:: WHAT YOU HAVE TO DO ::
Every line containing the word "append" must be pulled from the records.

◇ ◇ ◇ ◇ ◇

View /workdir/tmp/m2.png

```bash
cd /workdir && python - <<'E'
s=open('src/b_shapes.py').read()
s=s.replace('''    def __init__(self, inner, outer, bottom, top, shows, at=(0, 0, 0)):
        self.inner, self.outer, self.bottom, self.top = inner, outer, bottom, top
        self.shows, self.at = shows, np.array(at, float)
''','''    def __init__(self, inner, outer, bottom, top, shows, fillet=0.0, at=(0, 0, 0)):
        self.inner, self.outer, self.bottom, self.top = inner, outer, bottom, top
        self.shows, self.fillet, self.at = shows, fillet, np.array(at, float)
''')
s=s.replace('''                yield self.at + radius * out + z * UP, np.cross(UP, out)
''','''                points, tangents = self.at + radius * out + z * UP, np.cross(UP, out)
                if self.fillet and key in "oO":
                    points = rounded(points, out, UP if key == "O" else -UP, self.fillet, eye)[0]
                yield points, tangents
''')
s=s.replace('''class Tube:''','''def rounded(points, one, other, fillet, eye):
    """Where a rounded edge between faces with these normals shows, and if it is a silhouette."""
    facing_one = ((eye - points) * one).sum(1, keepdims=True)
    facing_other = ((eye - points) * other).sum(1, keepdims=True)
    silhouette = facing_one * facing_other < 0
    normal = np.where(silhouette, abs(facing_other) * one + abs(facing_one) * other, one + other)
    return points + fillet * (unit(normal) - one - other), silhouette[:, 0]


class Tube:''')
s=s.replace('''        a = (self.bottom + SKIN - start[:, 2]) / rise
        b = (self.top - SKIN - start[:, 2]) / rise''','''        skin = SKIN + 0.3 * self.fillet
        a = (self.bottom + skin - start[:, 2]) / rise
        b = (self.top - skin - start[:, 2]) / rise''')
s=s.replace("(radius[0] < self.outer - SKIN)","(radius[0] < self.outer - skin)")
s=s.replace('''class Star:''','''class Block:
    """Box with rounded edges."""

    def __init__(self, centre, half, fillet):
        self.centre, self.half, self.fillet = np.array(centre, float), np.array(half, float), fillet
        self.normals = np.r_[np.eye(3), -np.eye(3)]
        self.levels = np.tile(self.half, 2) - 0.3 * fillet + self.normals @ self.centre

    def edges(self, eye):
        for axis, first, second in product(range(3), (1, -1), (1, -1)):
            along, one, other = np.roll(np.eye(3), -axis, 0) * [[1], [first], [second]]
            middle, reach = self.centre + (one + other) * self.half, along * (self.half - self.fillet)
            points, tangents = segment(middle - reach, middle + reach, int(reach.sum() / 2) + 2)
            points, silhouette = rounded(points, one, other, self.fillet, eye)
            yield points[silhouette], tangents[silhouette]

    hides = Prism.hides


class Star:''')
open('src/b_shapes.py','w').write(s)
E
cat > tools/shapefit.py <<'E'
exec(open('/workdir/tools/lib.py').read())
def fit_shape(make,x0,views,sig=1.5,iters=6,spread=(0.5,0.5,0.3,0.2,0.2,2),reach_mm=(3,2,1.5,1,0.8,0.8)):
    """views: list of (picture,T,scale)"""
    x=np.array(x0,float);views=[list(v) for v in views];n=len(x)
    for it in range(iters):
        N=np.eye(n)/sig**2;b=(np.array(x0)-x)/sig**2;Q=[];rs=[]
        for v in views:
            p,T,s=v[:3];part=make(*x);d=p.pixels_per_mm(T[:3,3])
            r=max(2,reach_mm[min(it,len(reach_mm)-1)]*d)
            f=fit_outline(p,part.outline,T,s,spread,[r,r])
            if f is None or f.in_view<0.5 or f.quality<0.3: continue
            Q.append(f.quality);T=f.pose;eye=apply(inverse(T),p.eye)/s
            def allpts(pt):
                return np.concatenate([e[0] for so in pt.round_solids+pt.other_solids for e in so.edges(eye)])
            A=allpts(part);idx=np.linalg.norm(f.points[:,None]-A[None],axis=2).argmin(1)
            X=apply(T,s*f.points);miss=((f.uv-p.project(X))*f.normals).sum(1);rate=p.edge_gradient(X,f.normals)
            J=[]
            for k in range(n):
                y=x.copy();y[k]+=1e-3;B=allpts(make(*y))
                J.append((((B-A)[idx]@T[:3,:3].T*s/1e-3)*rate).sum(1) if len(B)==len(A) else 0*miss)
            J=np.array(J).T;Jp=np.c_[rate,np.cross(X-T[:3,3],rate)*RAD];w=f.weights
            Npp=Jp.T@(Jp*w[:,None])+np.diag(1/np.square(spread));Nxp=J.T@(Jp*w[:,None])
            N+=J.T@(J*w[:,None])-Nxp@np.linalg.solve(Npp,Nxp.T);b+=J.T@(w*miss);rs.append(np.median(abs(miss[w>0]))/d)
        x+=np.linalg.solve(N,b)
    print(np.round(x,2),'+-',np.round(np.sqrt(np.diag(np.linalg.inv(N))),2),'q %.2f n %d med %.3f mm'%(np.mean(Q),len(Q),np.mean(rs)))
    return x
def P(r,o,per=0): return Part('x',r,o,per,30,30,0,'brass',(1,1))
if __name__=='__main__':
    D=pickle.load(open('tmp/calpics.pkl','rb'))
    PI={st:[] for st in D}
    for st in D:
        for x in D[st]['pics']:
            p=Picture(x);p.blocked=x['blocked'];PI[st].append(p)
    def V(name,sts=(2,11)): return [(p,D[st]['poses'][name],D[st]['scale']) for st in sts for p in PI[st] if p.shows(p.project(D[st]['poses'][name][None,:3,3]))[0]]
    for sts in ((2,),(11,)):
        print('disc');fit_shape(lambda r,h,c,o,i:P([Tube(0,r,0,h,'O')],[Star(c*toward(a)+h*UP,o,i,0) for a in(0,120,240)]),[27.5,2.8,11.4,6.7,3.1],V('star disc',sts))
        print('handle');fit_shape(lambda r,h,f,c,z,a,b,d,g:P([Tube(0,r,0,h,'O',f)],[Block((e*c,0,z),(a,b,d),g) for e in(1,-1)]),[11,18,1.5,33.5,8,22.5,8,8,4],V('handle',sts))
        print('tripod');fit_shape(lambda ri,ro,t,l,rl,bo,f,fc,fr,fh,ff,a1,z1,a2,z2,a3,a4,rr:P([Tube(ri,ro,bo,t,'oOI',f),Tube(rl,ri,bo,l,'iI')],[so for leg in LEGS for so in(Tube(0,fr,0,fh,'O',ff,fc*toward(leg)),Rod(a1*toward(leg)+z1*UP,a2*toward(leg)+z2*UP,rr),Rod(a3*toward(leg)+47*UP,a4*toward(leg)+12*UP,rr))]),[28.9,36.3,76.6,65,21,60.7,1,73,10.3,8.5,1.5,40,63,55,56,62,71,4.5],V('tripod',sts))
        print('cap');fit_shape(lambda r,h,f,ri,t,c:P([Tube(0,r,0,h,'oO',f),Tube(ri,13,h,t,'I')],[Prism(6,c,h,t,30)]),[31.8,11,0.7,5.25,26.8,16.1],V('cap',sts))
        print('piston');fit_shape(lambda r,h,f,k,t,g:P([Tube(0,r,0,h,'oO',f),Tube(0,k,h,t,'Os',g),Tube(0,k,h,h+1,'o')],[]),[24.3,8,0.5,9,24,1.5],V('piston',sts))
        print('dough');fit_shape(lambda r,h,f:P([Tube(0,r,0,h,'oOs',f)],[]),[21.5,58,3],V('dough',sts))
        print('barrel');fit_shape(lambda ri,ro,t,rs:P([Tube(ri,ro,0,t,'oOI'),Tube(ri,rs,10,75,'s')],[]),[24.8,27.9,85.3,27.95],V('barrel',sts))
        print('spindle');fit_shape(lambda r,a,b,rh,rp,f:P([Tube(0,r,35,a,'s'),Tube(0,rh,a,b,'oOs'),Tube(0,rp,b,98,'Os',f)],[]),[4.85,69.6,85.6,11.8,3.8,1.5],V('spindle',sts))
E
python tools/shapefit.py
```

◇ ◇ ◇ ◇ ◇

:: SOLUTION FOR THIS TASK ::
            Q.append(f.quality);T=f.pose;eye=apply(inverse(T),p.eye)/s
                J.append((((B-A)[idx]@T[:3,:3].T*s/1e-3)*rate).sum(1) if len(B)==len(A) else 0*miss)
            N+=J.T@(J*w[:,None])-Nxp@np.linalg.solve(Npp,Nxp.T);b+=J.T@(w*miss);rs.append(np.median(abs(miss[w>0]))/d)
            p=Picture(x);p.blocked=x['blocked'];PI[st].append(p)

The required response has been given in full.